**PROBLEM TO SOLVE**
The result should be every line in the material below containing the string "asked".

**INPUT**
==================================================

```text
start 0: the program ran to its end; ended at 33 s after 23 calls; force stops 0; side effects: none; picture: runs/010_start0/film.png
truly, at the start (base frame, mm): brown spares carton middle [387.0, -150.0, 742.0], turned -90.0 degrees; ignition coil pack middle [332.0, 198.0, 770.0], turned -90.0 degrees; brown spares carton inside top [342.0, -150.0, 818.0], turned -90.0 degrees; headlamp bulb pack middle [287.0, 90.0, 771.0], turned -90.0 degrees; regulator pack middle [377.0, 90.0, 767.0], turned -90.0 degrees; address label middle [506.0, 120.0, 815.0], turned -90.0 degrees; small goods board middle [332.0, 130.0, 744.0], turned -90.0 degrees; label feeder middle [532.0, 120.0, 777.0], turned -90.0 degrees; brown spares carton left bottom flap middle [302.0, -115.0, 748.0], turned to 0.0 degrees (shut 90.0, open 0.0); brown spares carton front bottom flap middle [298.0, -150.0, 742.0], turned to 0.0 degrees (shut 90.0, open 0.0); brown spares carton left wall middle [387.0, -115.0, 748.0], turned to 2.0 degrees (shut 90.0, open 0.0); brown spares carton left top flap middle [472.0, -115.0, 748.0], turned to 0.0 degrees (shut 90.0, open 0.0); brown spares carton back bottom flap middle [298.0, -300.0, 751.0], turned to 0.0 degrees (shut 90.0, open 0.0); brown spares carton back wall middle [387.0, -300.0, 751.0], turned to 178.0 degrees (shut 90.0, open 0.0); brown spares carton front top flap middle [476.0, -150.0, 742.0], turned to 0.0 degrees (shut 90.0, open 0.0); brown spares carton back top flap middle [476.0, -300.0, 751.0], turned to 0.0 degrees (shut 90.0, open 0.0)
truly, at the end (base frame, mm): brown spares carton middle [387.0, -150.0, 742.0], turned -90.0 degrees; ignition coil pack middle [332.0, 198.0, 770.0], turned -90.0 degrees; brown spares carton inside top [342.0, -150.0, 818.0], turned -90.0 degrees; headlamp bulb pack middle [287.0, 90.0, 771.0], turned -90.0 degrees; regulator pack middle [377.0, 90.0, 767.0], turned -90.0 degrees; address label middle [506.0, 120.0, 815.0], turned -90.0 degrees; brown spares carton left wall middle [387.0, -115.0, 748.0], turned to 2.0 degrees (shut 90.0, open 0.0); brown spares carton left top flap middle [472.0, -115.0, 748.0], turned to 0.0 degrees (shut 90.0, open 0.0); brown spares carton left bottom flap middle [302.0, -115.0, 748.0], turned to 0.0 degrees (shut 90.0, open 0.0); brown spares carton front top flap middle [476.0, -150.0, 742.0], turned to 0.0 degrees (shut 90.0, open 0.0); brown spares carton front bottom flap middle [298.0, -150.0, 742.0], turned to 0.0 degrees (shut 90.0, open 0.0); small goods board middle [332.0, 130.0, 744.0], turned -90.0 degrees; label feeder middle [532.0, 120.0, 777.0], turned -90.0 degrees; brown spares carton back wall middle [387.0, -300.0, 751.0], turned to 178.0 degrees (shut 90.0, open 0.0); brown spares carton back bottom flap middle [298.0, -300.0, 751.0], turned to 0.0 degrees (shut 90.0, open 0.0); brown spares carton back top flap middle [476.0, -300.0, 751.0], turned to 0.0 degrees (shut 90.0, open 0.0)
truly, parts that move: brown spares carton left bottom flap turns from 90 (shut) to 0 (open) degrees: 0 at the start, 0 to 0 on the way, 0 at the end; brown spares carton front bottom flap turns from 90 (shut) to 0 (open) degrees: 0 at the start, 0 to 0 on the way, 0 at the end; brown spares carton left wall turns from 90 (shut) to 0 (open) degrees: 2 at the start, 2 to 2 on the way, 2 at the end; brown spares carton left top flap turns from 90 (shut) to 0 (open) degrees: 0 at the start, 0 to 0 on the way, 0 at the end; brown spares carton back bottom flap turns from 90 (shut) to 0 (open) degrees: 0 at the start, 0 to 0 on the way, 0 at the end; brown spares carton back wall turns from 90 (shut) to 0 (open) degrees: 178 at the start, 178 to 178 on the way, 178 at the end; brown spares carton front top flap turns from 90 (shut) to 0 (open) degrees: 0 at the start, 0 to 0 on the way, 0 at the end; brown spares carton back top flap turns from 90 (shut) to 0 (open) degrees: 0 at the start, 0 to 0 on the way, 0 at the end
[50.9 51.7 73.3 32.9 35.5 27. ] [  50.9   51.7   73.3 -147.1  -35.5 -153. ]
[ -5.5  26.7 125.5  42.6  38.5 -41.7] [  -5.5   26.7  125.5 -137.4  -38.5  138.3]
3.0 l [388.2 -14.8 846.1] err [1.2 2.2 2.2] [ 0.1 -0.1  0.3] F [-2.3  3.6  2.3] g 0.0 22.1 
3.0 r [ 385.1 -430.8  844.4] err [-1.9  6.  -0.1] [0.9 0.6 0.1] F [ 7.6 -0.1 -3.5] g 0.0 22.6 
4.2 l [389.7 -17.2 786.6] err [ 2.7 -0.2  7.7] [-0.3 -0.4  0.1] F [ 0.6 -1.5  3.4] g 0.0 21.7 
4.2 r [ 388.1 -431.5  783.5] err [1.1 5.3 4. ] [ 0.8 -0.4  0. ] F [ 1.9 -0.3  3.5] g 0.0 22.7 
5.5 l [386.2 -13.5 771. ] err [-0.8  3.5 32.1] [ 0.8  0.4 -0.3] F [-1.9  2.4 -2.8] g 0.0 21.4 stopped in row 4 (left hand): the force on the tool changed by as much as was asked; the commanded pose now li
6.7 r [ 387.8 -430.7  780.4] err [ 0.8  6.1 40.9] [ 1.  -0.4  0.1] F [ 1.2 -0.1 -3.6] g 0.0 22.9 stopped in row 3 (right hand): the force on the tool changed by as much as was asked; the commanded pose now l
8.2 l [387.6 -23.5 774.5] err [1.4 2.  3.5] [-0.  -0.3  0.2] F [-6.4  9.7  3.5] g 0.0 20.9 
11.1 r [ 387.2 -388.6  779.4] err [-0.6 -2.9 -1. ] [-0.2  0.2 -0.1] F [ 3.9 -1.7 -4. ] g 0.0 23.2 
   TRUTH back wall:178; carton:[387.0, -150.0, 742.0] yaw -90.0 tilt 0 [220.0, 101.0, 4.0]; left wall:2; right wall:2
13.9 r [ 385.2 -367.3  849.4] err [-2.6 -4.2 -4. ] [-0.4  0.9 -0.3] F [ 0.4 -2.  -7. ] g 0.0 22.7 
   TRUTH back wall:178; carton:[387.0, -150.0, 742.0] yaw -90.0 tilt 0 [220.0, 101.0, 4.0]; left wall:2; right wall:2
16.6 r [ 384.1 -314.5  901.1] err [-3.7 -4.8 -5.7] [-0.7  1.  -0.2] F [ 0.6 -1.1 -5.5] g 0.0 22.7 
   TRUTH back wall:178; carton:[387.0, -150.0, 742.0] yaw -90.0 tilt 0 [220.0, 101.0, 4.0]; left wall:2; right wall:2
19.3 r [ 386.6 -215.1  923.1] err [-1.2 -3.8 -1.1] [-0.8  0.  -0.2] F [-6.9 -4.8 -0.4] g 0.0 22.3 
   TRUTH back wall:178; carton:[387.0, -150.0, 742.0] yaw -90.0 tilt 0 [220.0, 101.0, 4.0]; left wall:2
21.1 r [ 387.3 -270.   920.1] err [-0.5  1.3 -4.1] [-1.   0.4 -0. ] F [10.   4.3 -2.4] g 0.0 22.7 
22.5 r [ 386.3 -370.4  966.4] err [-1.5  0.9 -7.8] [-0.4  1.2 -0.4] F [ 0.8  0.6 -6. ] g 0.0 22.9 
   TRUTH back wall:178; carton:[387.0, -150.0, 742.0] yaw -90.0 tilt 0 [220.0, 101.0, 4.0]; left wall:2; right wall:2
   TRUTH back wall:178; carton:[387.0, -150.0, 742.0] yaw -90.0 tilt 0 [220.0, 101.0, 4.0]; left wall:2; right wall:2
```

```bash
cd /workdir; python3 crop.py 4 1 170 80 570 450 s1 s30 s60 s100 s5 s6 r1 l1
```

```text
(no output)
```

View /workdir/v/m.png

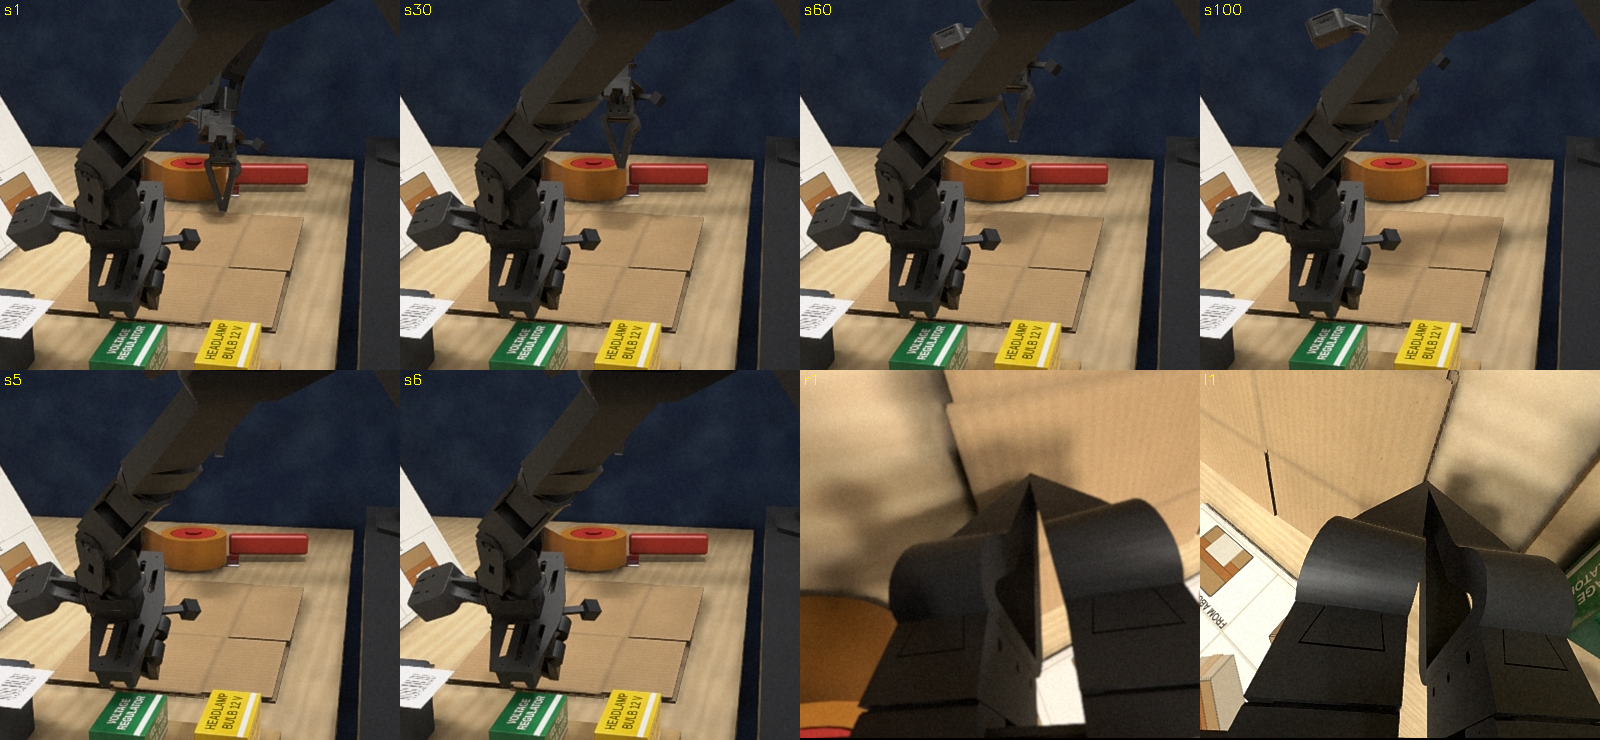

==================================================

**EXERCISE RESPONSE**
5.5 l [386.2 -13.5 771. ] err [-0.8  3.5 32.1] [ 0.8  0.4 -0.3] F [-1.9  2.4 -2.8] g 0.0 21.4 stopped in row 4 (left hand): the force on the tool changed by as much as was asked; the commanded pose now li
6.7 r [ 387.8 -430.7  780.4] err [ 0.8  6.1 40.9] [ 1.  -0.4  0.1] F [ 1.2 -0.1 -3.6] g 0.0 22.9 stopped in row 3 (right hand): the force on the tool changed by as much as was asked; the commanded pose now l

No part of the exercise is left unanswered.